In the event of an arc fault in room 1, it comes from the arc outgoing light through the window 3 in the fiber optic cable 5 to the optical switch 6. This throws the received light onto the evaluation device 8, in which the Light, is converted into an electrical voltage, which the stronger 9 amplified to a trigger signal. The trigger element 11 is, however, of the 4us'osenignal only excited when the trigger signal exceeds the time set in the timer and if at the same time the device 1o has detected a ground fault.

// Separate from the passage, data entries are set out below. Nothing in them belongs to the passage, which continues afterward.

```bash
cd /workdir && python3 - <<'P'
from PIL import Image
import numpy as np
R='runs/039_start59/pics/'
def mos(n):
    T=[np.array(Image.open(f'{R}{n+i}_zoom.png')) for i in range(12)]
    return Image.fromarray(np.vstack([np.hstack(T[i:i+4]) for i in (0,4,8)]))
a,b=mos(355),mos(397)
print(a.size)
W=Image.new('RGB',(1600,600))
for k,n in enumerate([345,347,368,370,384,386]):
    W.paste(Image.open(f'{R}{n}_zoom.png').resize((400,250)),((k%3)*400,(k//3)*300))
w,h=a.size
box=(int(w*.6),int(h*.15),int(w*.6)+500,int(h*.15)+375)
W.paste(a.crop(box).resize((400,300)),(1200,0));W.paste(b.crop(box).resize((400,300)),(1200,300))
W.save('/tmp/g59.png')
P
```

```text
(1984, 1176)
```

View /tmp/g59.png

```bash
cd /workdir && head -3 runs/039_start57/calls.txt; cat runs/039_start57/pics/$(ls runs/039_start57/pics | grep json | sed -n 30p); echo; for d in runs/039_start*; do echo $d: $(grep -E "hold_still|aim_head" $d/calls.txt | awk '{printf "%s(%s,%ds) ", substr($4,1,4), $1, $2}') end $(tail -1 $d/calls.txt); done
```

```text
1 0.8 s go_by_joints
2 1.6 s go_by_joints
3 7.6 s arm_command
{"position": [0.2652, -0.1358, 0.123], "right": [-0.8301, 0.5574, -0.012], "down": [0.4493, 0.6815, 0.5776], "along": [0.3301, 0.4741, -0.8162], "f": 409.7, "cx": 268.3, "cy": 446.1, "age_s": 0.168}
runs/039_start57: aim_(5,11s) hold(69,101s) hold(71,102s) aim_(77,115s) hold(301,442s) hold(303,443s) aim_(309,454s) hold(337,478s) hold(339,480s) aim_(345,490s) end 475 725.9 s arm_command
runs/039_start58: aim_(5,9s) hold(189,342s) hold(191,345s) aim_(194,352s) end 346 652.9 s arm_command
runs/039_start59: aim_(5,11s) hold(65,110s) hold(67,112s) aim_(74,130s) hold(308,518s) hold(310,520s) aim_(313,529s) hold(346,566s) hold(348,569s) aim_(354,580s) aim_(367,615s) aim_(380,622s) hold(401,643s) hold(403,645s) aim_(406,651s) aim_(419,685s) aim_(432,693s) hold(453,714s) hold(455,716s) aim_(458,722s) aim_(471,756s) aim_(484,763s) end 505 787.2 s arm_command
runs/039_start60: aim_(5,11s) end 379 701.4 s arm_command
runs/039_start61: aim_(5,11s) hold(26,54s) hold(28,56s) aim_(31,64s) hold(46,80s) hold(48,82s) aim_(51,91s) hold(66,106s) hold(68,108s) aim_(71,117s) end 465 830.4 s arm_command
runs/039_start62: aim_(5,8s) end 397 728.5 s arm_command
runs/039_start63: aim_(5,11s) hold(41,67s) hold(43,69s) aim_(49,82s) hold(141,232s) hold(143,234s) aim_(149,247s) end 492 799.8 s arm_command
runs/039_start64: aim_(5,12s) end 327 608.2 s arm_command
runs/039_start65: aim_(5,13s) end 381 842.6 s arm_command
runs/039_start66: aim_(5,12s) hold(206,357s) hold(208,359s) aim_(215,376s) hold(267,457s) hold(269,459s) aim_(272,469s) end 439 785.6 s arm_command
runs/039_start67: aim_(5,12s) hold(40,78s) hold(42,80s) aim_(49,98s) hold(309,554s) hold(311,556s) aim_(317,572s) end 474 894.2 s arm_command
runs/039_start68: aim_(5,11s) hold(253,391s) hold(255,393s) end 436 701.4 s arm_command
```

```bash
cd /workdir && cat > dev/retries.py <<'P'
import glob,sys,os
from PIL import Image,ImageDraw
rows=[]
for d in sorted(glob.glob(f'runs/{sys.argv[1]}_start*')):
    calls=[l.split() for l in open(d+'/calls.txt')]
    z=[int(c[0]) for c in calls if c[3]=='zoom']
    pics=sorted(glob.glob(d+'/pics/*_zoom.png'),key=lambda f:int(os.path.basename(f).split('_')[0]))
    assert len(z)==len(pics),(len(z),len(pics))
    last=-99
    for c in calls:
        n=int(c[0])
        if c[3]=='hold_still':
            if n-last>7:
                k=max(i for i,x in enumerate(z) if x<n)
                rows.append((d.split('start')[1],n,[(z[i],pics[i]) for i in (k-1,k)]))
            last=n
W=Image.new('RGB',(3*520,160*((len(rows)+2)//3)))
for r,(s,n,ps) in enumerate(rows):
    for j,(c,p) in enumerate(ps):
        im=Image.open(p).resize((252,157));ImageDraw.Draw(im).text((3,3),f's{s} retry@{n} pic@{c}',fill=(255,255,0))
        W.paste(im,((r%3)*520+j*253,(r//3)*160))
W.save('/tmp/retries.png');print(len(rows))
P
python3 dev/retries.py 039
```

Usually longer than two half-waves and therefore longer These conditions are fulfilled. Low-current transient earth faults, on the other hand, usually go out before the expiry the time set in the timer, so that a shutdown of a feed switch, as in the case of an arc fault, does not occur.

2 claims 1 figure Blank page

Claims (2)

Patent claims 0 Monitoring device for detecting arc faults in encapsulated, gas-insulated switchgear, with a fiber optic cable (5), a mirrored surface, a further mirror surface, a light pulse unit from a generator (12) and a transmitter (13), an evaluation device (8) with Amplifier (9) and a trigger element (11), g e k e n n n z e i c h n e t d u r c h the features: 1.1 the mirrored surface is from one in the wall (2) of the enclosure arranged, approximately half mirrored window (3) formed; 1.2 on the half mirrored one A socket (4) for the light guide cable (5) is attached to the outside of the window (3); 1.3 behind the free end of the light guide cable (5) is the further mirror surface arranged, which is designed as an optical switch (6); 1.4 in a first beam path the optical switch (6) is the evaluation device (8) with the amplifier (9); 1.5 the amplifier (9) is a device (lo) containing a timing element for detection of earth faults and the tripping element (11) electrically downstream; 1.6 the evaluation device (io) with amplifier (9) is also connected to the generator (12); 1.7 the generator (12) has a circuit arrangement (12a), which in the absence of return pulses issues a fault message in response to the pulses emitted by the generator; 1.8 in one The second beam path (14) of the optical switch (6) is the transmitter (13) of the light pulse unit arranged. 2. Monitoring device according to claim 1, d a -d u r c h g e k e It is noted that the window (3) consists of mineral gas.